Rare Book Monthly
Book Catalogue Reviews - November - 2008 Issue
Literature, Art and Scripts from Waverly Books
By Michael Stillman
Waverly Books recently published their List 159. Waverly's collections are generally focused on literature, with many items being related to film or theater, such as working scripts. A few are related to art. They are overwhelmingly items from the 20th century, but can range anywhere from its first couple of decades to just a few years ago. There are 177 items offered in this latest list. Now, here is a sample of what you will find.
Richard Rogers and Oscar Hammerstein pulled off no small feat in 1943 with this play that converted a state then better known for dust bowls and grapes-of-wrath refugees to a happy, lively place filled with music. You're doing fine, Oklahoma! This play hit Broadway the same year, and became the longest running show ever to reach the Great White Way. A decade later, it would be made into a successful film as well. Item 35 is a first edition. Priced at $250.

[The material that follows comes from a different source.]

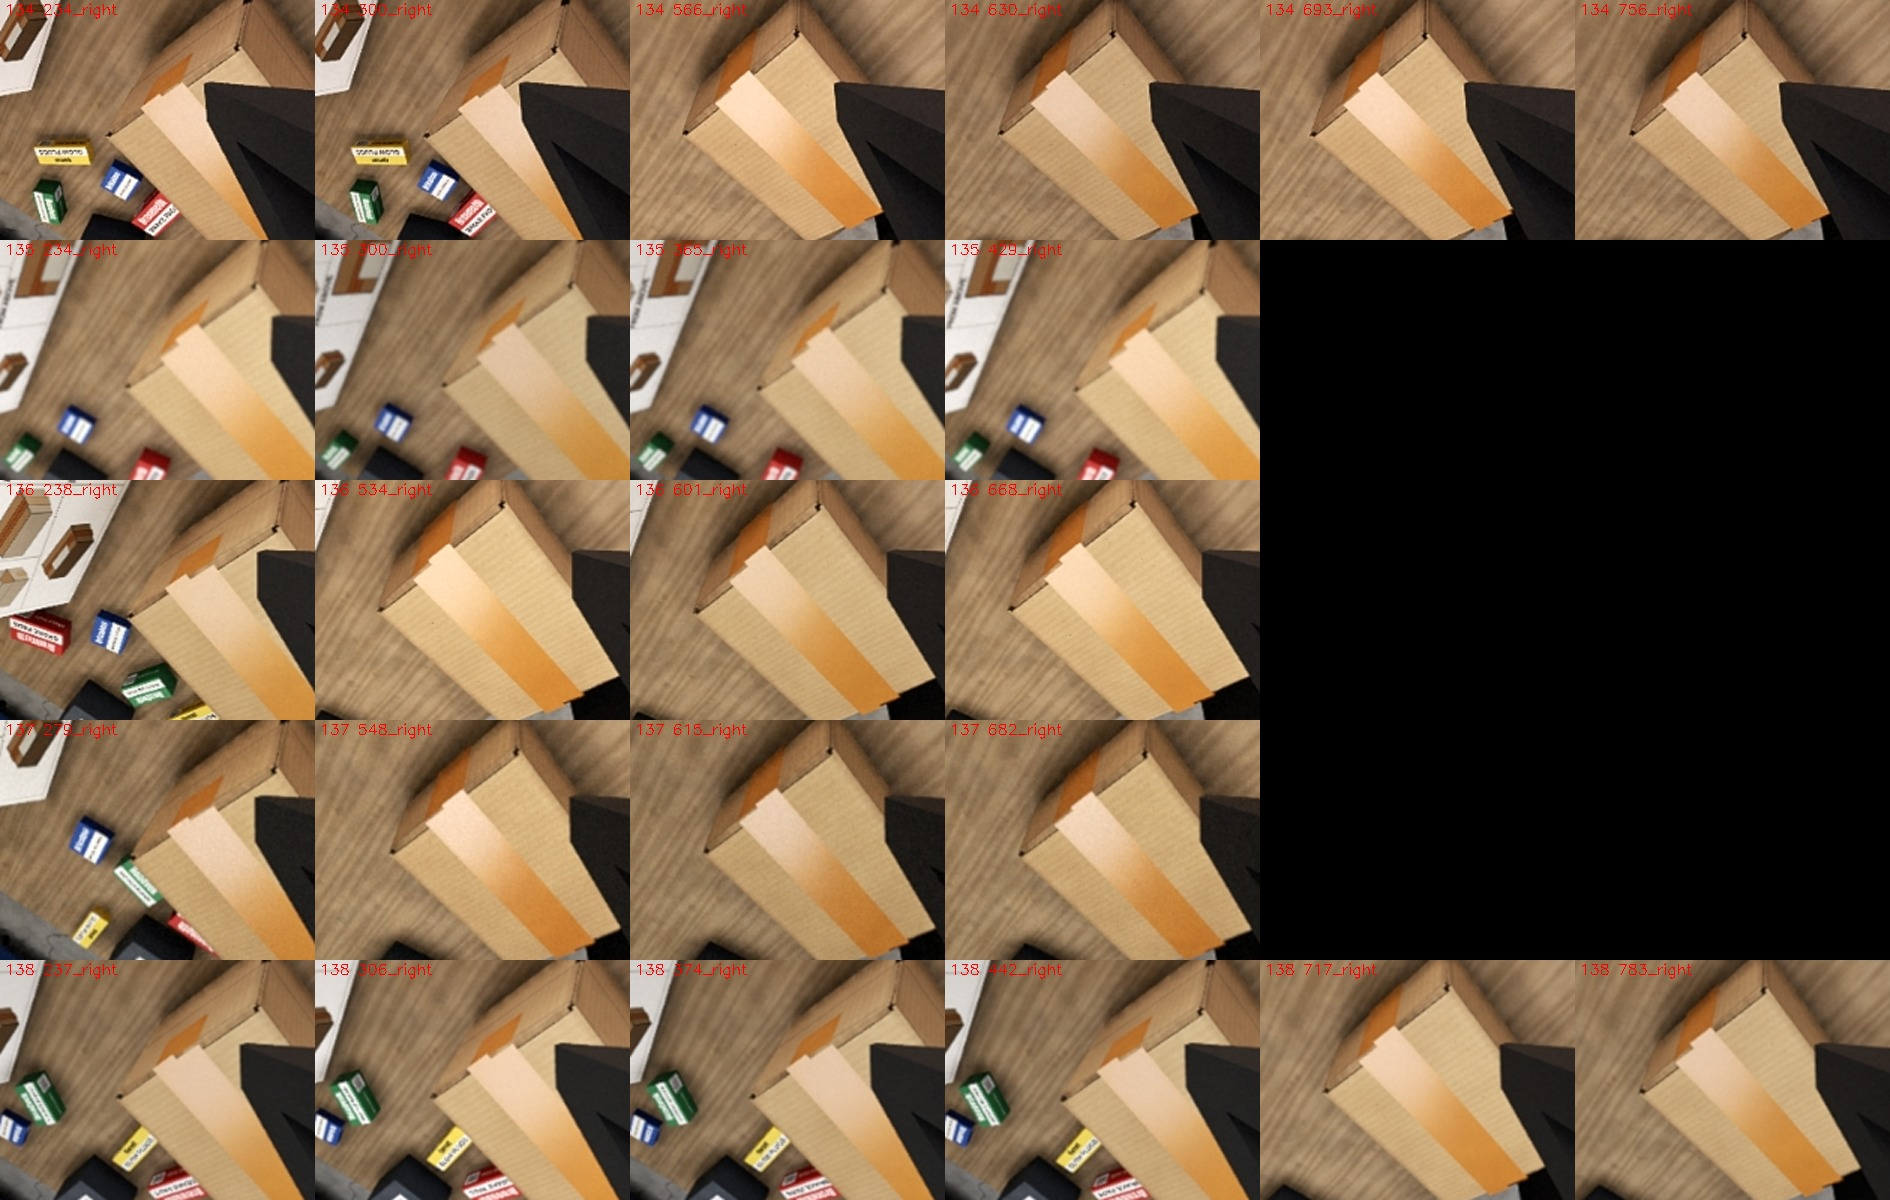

Item 59 is a self-published script for an unproduced film by the eccentric but honored French documentary filmmaker Edouard De Laurot. It is titled The Quarantine, and it was inscribed by De Laurot in April 1965. At the time, he was shooting some strange and erotic material that never made it to the big screen. However, he later produced two notable political documentaries, Listen, America, in 1968, and The Silent Revolution, which was partly filmed with Malcolm X, in 1972. The latter received an Academy Award nomination for Best Documentary. De Laurot died in the 1990s. This script is very rare and possibly unique. $1,000.
Item 113 is the autobiography of actress and dancer Ginger Rogers: Ginger. My Story. Ms. Rogers appeared in several films with the most famous of all dancers of her era, Fred Astaire. It led to the great line that Rogers did everything that Fred Astaire did, only she did it backwards (and in high heels). However, Rogers was more than just a dancer. She won an Academy Award as Best Actress in 1940, and her long career went far beyond the musicals she filmed with Astaire. This 1991 first edition of her autobiography was signed by Rogers in 1992. $225.
Ludwig Wittgenstein is arguably the most important philosopher of the 20th century. He essentially created two works, his Tractatus, which looked at words as something of pictures of basic facts out there in the world, and his Philosophical Investigations, published some three decades later, which reversed his earlier position and interpreted the meaning of language from its context, rather than pictures of facts. While Wittgenstein came to reverse his earlier views, in the years immediately after the Tractatus, he concluded he had answered all of philosophy's problems, so he sought other lines of work. Among those fields of interest was architecture, and he did much of the design on his wealthy sister's house. Item 11 is The Architecture of Ludwig Wittgenstein. A Documentation, by Bernhard Leitner, published in 1973, over two decades after he died. The text is in both English and the philosopher's native German. $75.